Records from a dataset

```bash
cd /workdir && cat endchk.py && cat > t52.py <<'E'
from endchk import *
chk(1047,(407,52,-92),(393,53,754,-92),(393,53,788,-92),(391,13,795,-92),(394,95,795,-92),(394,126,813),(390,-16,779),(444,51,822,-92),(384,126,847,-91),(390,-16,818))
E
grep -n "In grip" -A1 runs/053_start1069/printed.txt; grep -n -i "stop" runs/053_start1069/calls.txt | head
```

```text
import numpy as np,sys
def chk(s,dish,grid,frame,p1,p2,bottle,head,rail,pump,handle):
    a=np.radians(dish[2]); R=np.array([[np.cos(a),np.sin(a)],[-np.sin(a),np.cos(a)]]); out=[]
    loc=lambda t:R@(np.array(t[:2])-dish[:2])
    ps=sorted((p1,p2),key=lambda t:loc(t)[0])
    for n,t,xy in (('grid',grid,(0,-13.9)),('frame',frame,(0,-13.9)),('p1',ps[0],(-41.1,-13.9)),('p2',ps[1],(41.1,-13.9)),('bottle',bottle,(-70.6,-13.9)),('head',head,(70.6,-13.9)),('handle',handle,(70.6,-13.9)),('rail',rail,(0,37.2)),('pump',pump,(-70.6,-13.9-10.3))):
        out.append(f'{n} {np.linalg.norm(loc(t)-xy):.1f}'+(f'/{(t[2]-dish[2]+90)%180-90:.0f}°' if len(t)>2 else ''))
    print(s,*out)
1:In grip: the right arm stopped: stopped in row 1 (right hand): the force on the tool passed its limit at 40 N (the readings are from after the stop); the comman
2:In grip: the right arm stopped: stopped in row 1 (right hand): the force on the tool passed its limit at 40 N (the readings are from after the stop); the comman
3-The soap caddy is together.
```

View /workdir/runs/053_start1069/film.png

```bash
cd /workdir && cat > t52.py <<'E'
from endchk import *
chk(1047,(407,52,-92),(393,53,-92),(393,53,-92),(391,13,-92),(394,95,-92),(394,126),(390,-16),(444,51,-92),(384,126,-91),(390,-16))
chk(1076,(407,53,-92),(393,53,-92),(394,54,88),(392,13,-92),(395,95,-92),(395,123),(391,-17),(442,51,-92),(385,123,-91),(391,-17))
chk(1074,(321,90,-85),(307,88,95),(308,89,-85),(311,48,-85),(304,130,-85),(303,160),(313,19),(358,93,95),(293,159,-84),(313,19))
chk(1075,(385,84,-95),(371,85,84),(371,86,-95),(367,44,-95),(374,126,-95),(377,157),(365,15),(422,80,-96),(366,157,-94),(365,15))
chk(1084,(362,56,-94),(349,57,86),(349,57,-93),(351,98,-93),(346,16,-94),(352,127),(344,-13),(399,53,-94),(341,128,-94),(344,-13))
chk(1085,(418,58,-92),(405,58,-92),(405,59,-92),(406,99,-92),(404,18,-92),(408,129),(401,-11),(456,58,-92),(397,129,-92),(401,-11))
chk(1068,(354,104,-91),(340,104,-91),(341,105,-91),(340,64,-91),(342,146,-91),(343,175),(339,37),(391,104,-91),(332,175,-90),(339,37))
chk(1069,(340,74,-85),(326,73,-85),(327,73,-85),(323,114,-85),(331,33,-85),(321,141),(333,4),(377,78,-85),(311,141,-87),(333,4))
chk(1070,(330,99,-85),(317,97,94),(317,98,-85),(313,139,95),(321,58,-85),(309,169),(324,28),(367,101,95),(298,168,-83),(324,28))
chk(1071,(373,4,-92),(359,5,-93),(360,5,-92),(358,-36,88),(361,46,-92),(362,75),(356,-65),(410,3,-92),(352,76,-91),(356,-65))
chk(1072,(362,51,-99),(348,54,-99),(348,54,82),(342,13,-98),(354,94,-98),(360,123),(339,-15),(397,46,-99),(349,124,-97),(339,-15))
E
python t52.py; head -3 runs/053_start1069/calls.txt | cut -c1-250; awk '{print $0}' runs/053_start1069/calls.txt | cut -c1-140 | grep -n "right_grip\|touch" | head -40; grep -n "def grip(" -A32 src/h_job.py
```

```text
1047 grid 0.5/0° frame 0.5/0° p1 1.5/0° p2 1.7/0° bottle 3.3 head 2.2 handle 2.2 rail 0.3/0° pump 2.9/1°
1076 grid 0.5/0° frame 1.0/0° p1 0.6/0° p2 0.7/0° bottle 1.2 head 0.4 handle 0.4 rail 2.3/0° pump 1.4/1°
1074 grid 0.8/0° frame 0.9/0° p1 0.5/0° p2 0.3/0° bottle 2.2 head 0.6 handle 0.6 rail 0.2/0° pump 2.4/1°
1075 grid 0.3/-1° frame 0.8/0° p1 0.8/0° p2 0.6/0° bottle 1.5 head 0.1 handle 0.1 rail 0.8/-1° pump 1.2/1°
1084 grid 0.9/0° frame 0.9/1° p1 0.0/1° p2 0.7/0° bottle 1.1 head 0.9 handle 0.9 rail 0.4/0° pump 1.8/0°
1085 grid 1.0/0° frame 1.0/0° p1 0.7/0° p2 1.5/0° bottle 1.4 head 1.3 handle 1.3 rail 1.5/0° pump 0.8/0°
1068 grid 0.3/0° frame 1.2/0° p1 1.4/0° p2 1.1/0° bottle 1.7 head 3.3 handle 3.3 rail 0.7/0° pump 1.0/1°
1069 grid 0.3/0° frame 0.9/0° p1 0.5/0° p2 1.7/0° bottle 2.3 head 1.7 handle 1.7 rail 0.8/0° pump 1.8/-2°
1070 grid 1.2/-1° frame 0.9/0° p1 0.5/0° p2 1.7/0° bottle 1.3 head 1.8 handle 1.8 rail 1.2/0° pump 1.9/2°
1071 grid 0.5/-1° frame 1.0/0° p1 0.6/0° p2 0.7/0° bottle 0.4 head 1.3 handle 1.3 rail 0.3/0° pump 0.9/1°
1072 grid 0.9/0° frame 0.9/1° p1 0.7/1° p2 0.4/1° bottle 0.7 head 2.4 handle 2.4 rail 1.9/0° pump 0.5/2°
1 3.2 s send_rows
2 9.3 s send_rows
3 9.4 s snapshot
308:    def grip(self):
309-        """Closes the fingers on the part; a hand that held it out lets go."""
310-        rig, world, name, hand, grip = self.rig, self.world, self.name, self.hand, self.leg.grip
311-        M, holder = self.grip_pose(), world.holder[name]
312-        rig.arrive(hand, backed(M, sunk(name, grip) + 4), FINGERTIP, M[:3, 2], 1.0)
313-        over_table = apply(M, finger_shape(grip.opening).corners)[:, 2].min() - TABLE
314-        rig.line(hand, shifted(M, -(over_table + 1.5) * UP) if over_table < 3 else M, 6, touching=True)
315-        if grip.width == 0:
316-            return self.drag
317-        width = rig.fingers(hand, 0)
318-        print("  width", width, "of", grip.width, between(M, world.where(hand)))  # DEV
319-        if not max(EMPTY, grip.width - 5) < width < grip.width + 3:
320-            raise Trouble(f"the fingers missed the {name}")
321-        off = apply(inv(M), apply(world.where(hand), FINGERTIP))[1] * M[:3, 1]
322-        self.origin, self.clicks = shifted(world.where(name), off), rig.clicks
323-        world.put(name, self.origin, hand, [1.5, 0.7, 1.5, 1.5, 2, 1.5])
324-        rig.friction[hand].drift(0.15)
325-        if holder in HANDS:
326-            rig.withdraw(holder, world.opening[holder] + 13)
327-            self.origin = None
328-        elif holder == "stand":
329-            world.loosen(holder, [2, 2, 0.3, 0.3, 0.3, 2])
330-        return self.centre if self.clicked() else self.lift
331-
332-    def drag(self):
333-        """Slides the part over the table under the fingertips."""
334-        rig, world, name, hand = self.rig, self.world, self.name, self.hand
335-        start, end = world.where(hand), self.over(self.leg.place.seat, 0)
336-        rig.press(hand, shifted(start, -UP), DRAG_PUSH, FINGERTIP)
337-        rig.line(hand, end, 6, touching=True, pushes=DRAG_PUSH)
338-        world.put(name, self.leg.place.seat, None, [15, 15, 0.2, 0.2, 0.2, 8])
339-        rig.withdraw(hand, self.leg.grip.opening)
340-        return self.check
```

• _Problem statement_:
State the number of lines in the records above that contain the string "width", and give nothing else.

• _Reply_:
4